Here are some notable settings from the defaults file:

 "function-handler"     : "QueueMover.Lambda::QueueMover.Lambda.LambdaHandlers::MoveHandler",

This is how you tell AWS Lambda which method to invoke.  It is made up of four parts:

  • Assembly name (i.e. project name)
  • Namespace (May be the same as the assembly name if your project isn't complex enough for a namespace heirarchy.)
  • Class name
  • Method name
"function-name"        : "TestQueueMover",

This is the name of the Lambda function that you will see in AWS.

"function-role"        : "arn:aws:iam::458256242382:role/service-role/execute_my_lambda"

This is an existing AWS IAM role.

"environment-variables" : "\"SourceQueueName\"=\"QueueMoverSource\";\"TargetQueueName\"=\"QueueMoverTarget\";\"SqsAccessKeyId\"=\"NotGonnaTellYou\";\"SqsSecretAccessKey\"=\"NopeNotGonnaDoIt\";\"SqsRegion\"=\"us-west-1\"

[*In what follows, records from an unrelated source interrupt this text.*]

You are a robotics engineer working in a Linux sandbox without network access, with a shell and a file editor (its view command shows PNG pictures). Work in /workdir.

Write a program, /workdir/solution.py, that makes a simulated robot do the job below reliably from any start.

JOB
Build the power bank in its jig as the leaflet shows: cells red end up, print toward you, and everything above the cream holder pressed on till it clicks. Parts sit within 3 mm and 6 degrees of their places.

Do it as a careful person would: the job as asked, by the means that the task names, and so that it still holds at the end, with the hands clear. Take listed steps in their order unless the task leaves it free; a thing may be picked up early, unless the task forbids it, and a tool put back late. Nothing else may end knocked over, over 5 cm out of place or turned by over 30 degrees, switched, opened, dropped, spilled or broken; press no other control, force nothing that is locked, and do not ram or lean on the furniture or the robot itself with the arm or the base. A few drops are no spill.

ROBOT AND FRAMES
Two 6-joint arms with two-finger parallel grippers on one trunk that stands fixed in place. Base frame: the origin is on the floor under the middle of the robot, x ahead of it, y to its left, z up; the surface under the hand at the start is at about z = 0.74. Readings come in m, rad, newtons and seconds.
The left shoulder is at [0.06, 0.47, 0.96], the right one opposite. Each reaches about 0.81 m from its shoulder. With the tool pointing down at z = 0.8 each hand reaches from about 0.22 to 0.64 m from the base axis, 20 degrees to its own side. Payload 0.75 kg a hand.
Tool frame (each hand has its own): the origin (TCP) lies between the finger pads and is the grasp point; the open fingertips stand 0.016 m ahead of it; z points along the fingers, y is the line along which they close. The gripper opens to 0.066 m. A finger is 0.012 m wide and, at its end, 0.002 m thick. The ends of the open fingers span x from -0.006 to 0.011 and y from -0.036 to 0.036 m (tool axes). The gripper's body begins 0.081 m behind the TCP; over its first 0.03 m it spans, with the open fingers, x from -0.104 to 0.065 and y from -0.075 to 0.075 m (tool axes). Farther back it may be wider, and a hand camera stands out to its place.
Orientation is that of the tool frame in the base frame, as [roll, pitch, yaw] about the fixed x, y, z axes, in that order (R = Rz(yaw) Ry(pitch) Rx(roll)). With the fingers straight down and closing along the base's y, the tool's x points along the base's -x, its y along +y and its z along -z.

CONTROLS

Use these environment variables in place of your typical .config file.

By setting this file up with the standard values you will use, your automated deployment scripts/tools can simply override the settings that are variable.

For example, I created this Powershell script:

dotnet lambda deploy-function -fn "DLQ_Reprocess_ReleaseDelta" -fh "QueueMover.Lambda::QueueMover.Lambda.LambdaHandlers::MoveHandler" -ev '"SourceQueueName"="ReleaseDelta_Dev_DLQ";"TargetQueueName"="ReleaseDelta_Dev";"SqsAccessKeyId"="NotGonnaTellYou\";\"SqsSecretAccessKey\"=\"NopeNotGonnaDoIt";"SqsRegion"="us-west-2"'
dotnet lambda deploy-function -fn "DLQ_Reprocess_ReleaseStatusChange" -fh "QueueMover.Lambda::QueueMover.Lambda.LambdaHandlers::MoveHandler" -ev '"SourceQueueName"="ReleaseStatusChange_Dev_DLQ";"TargetQueueName"="ReleaseStatusChange_Dev";"SqsAccessKeyId"="NotGonnaTellYou\";\"SqsSecretAccessKey\"=\"NopeNotGonnaDoIt";"SqsRegion"="us-west-2"'

It deploys the same QueueMover.Move function twice.  Each instance has a different name and different environment settings for the appropriate queues.  Running this script automatically sets up two Lambdas.

Of course, we need a way to change these settings to be appropriate for each deployment environment.  For this, we could make the PowerShell script accept parameters.  And/Or, we can use our deployment tool Octopus Deploy to help.  That is for a future discussion with our deployment folks.